I try to take encouragement from their words, but it feels like they’re asking too much of me. Still, what do I have to lose by trying?

“All right, I’ll give it a go.”

“Remember the layers, Eleanor, that’s what will take you deeper. Search out the cells.”

“And when you feel like you can’t possibly go any further, keep going,” says Ruskin.

That sounds like utterly useless advice to me, but arguing would only hurt my focus right now. I crouch down onto my haunches, laying a hand against the cold rock.

“Okay,” I say, shaking back my hair and closing my eyes.

It’s odd at first, because the top of the mountains is all stone. There’s nothing for my magic to grab onto in the vast stretch of metal-less space.

Then I hit the first seam. It’s like a lifeline that my power latches onto, wrapping itself around the rich well of augium. We’re close enough to the surface that the memories are easily reached. I sense being opened up to the light, tunnels slowly constructed, dug out beside the seam, and then hundreds of quick, hard-working hands, chipping away at the ore, pulling it loose.

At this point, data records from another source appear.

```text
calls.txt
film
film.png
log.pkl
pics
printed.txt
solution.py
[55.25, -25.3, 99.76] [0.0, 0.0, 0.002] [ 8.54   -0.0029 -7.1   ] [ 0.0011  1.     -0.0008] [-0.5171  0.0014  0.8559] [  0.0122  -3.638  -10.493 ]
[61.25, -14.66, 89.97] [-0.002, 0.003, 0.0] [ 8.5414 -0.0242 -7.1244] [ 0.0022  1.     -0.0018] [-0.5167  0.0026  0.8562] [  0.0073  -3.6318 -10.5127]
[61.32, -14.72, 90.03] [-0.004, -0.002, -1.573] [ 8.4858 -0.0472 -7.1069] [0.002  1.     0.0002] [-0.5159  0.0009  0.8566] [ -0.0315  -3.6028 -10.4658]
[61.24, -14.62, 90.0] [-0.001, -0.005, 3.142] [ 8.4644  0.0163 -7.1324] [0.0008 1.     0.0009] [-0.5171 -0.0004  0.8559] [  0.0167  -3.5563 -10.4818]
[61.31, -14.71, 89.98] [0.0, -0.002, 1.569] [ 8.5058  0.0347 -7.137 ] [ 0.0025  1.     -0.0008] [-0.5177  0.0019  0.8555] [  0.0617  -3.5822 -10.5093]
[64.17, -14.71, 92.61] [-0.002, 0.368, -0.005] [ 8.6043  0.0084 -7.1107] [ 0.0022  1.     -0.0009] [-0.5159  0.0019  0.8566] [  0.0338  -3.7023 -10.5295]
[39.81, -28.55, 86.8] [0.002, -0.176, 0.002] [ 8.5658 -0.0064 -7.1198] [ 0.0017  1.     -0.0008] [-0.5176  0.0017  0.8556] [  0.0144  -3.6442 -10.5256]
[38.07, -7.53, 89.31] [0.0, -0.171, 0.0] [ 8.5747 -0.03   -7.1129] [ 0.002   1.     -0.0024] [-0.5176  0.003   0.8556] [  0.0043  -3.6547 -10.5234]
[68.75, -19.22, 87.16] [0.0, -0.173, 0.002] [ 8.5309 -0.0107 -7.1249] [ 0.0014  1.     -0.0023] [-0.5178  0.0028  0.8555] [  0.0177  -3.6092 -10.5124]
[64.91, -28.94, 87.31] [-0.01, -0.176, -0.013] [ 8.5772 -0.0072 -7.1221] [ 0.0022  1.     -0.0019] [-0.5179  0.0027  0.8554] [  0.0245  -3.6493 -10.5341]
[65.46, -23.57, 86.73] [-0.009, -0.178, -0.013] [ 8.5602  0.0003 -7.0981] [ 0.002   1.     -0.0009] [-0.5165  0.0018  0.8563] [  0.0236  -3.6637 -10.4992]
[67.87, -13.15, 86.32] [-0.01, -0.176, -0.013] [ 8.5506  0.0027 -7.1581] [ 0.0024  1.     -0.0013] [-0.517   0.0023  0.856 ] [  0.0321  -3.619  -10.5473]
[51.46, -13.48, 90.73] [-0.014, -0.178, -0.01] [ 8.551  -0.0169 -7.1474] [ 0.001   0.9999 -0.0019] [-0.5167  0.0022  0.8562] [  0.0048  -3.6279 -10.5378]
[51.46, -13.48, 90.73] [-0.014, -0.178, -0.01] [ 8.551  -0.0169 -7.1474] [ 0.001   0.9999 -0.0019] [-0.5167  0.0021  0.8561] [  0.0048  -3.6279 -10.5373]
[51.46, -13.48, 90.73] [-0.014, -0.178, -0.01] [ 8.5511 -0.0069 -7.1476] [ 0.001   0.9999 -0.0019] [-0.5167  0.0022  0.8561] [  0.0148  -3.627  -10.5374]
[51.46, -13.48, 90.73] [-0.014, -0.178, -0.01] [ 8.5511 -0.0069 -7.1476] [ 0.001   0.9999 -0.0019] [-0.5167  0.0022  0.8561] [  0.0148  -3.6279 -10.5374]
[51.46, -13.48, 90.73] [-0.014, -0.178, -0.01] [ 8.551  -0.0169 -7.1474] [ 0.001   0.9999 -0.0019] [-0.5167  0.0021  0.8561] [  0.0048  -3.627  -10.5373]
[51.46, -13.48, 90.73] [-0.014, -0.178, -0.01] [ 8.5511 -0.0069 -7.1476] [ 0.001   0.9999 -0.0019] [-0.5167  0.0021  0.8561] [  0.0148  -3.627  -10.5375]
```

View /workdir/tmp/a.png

“There’s been mining on this mountain,” I say, although Maidar already told me as much. “They started on the west side and tunneled east, but stopped short of one of the biggest seams.”

“That’s right. There’s not been as much demand for augium in recent years. They closed the mine down,” confirms Maidar. “What else? Go deeper, girl, like with the cup.”

I scrunch up my forehead, concentrating. I try to recall what it was like with the cup, forgetting its shape and form to focus instead on the tiny details of its surface. I study the glittering crystals of augium, tracing their ridges and dips in my mind’s eye. More memories come to me, more brutal than the previous set.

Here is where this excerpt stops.